On "The Sunflower" by Simon Wiesenthal

"You are known to me, of course. I have read your Eichmann book and many another of yours, and now the manuscript of your new book. I read it as another in the series of many books from the time of horror..." So writes Helmut Gollwitzer, one of 43 interviewees, to Simon Wiesenthal. This Simon Wiesenthal, director of the Documentation Center of the Federation of Jewish Persecutees (Vienna), who also succeeded in tracking down Eichmann, needs no introduction. In his new story "The Sunflower" (published by Hoffmann und Campe, Hamburg), the widely known author of "The Murderers Among Us" recounted a shattering incident which he could not get away from, which he obviously had to get off his chest and which he then presented to important writers from all over the world and public figures ("People of whom I believe they have something to say") with the question: "Did I behave rightly or wrongly?”

This autobiographical story is about guilt and forgiveness (which is also the subtitle). Simon Wiesenthal, a Jewish concentration camp inmate in Lemberg, is led under strange circumstances to the deathbed of a bloody young SS man in 1942, who confesses his crime to him in the hope of obtaining forgiveness from a Jew before his death. Wiesenthal, degraded to subhuman by the Nazi system, listens to the confession of the man declared superhuman by the same system – until the end, although this becomes difficult enough for him. And then? "I stand up, look in his direction, at his folded hands. Between them, a sunflower seems to blossom. I have made up my mind. Without a word, I leave the room." Wiesenthal does not accept the belongings of the now deceased the next day, but he visits his mother years later in Stuttgart as an "escaped man". He leaves her opinion of the "good boy". He often thinks of the young SS man: when he enters a hospital, when he sees a nurse, when he encounters a man with a head bandage. "Or when I see a sunflower". He saw a sunflower then between the folded hands of the dying man.

The authors' responses appended to the story (to name a few: Jean Améry, Bishop Bluyssen, Albrecht Goes, Helmut Gollwitzer, Friedrich Heer, Gustav Heinemann, Robert W. Kempner, Golo Mann, Herbert Marcuse, Martin Niemöller, Luise Rinser, Carlo Schmid, Kurt von Schuschnigg are arranged thematically, for example: "There is no answer to this question", "No one can forgive what others have suffered", "No law and justice without mercy", "Do not judge". There is – and Wiesenthal knows that – no patent solution. But it is not more important than any patent solution, the forward-pointing theme, "Such things must not happen again!?"
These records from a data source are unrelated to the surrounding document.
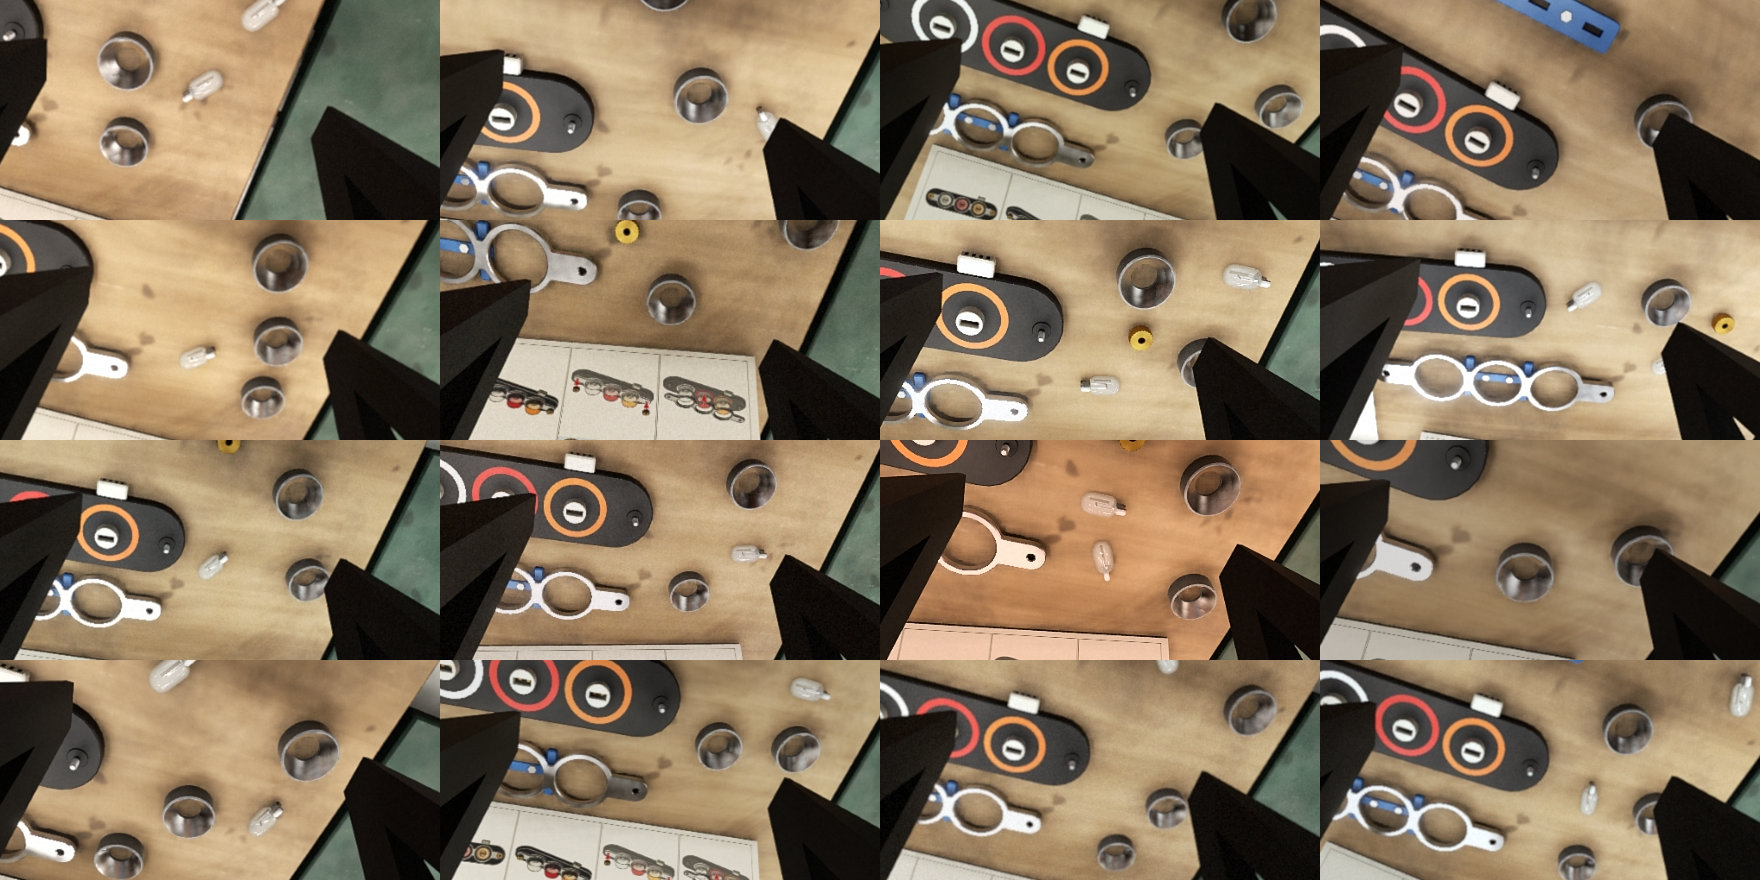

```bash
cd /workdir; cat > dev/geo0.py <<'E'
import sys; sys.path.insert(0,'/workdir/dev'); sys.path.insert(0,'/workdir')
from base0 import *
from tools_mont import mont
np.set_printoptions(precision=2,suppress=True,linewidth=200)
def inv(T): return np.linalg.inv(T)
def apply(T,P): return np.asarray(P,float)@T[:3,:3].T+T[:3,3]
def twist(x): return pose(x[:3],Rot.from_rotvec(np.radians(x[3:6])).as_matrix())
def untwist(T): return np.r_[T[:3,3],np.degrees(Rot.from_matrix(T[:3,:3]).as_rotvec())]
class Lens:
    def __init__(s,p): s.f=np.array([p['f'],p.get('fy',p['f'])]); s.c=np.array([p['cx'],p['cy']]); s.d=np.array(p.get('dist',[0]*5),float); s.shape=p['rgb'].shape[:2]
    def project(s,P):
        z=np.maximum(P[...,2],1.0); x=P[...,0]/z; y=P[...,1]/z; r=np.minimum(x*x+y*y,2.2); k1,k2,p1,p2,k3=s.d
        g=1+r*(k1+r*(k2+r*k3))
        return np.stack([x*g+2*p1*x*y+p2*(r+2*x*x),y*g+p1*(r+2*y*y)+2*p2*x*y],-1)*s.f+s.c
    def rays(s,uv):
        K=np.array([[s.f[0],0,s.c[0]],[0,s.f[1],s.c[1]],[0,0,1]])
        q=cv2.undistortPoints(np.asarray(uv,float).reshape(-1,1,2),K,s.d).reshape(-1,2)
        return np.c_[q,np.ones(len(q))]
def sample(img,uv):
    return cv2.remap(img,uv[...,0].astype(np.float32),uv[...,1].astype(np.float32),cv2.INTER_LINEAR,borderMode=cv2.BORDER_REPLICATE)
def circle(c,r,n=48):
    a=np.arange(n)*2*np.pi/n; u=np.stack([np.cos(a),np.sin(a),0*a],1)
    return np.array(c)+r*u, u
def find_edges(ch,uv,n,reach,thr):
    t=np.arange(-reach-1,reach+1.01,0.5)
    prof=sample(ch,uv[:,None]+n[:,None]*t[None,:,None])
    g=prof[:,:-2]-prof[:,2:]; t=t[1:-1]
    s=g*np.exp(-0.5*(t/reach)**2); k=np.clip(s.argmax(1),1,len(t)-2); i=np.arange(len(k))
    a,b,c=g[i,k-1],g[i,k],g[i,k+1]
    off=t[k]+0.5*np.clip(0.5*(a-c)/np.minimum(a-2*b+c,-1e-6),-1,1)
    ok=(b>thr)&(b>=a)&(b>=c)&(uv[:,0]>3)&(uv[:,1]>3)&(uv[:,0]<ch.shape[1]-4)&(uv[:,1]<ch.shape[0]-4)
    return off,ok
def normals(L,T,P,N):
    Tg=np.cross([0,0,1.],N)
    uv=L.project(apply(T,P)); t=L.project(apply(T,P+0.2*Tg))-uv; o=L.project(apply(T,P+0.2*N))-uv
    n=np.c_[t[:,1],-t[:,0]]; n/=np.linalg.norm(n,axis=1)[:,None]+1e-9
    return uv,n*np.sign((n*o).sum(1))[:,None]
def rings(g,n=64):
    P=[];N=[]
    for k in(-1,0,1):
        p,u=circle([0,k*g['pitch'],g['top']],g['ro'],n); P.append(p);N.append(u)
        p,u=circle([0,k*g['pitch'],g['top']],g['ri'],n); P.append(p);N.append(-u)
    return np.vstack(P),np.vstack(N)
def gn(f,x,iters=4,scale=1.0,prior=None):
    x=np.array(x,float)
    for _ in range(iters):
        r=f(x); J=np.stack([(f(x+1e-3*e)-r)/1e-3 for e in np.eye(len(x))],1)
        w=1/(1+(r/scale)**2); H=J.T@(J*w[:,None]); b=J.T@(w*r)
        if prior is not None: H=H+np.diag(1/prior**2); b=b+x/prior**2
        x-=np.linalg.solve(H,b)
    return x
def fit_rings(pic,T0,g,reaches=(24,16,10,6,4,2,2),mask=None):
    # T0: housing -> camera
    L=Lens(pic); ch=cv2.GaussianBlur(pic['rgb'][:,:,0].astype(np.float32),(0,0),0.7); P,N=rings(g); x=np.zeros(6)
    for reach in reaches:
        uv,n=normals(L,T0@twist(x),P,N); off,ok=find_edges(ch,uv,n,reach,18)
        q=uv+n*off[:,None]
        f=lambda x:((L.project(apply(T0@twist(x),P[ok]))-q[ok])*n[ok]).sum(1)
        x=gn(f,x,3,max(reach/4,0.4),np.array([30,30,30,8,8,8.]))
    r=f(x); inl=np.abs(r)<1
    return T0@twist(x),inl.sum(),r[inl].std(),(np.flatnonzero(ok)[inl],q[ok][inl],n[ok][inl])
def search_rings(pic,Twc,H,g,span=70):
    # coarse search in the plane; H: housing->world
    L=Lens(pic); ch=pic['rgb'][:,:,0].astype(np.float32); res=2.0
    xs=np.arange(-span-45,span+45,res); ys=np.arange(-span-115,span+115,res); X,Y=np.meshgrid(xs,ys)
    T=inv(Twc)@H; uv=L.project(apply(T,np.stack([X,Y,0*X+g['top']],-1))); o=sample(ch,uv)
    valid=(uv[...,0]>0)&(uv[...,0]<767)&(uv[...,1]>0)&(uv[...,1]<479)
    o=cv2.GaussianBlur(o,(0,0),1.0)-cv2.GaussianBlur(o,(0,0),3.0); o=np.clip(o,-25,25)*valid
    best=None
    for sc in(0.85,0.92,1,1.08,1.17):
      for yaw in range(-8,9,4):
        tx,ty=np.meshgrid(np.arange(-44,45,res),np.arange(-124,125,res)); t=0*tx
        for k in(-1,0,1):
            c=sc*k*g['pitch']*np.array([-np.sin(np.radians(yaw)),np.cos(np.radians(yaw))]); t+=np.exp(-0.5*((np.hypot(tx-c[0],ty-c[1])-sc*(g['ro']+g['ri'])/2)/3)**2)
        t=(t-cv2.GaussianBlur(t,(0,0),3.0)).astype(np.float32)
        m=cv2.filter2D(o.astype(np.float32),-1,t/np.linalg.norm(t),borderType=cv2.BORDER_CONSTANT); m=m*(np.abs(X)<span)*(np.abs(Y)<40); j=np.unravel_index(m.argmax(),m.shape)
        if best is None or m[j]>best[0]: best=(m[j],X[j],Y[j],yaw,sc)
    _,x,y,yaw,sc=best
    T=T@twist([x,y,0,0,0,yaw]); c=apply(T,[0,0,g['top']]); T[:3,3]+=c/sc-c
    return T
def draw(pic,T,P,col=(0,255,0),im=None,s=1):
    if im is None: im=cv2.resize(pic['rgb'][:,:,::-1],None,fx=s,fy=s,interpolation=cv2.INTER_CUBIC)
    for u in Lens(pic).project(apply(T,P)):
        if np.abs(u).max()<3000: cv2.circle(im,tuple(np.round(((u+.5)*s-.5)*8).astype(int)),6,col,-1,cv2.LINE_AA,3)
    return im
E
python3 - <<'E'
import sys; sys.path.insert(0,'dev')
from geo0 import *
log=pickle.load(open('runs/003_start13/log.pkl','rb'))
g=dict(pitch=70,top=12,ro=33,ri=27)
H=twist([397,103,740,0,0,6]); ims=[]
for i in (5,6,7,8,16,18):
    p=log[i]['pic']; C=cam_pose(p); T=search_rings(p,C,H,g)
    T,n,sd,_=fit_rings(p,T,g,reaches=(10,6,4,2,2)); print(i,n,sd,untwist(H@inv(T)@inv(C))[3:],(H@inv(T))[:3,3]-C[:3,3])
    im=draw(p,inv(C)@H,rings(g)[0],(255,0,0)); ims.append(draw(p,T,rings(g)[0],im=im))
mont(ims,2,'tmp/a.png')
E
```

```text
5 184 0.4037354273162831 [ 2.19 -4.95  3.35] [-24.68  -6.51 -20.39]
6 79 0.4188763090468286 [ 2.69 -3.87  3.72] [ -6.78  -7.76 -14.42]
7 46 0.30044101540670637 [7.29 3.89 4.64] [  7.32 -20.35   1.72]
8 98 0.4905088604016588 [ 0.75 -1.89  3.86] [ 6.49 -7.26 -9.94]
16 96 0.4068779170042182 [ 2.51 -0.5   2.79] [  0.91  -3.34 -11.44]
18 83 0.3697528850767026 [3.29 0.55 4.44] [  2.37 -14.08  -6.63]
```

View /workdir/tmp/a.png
Friedrich Heer puts his finger on the wound in his letter, "Genocide of yesterday begets the genocide of today. A consciousness changed by the perception of yesterday's genocide would have changed conditions, would have created a different climate: a fellow human climate in which the murderous jungles of genocide simply could not flourish..." The change of consciousness did not take place, which Heer also blames on a false, mendacious Christianpseudo "reconciliationism."
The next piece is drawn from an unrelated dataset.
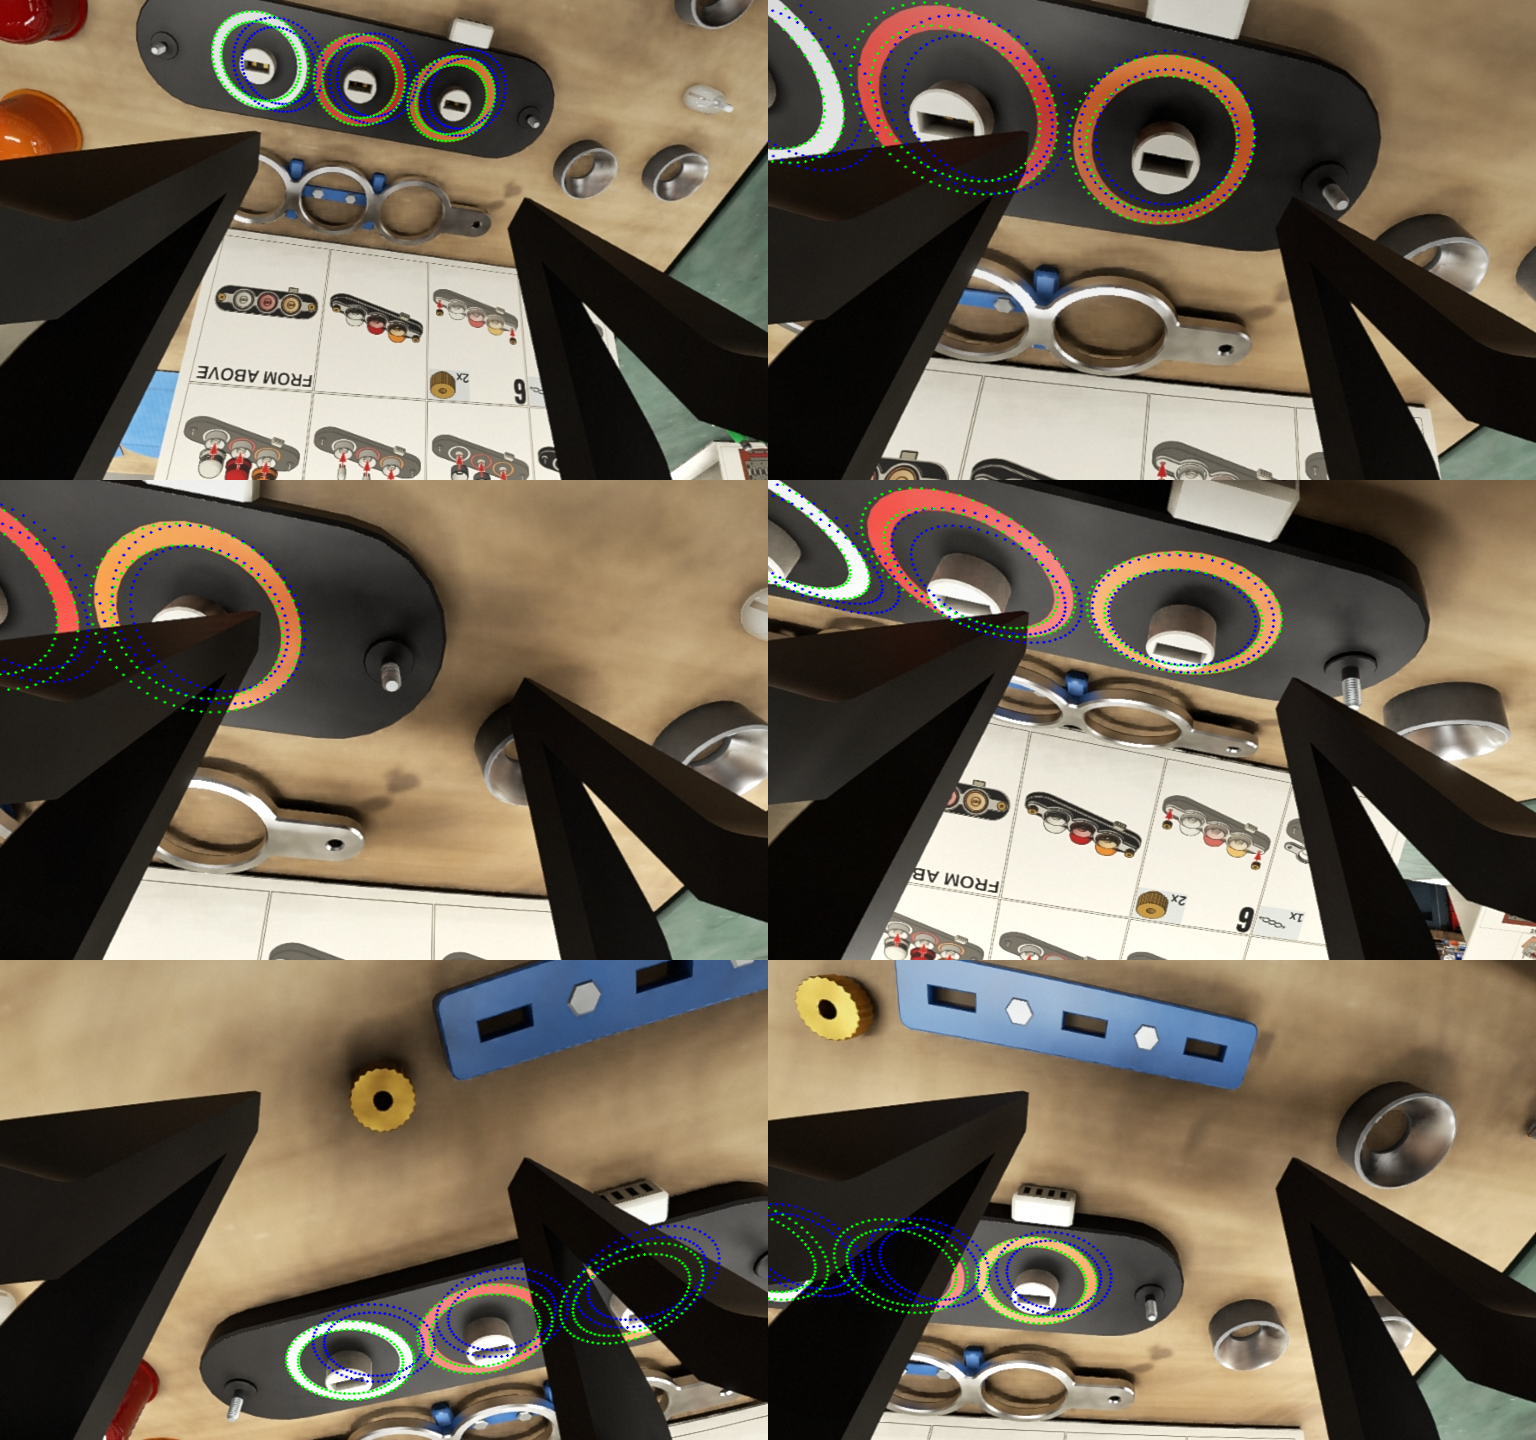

After all – and this should also give food for thought – forty-two wars have been fought since 1945, as Joachim Fernau proves. In any case, and this would be a minimal program – all those who are insightful and instructed, all "humanists" – no matter where they come from – should come together worldwide in perpetual vigilance and perpetual commitment (here Bishop Bluyssen is quoted) "for a just, peaceful world order."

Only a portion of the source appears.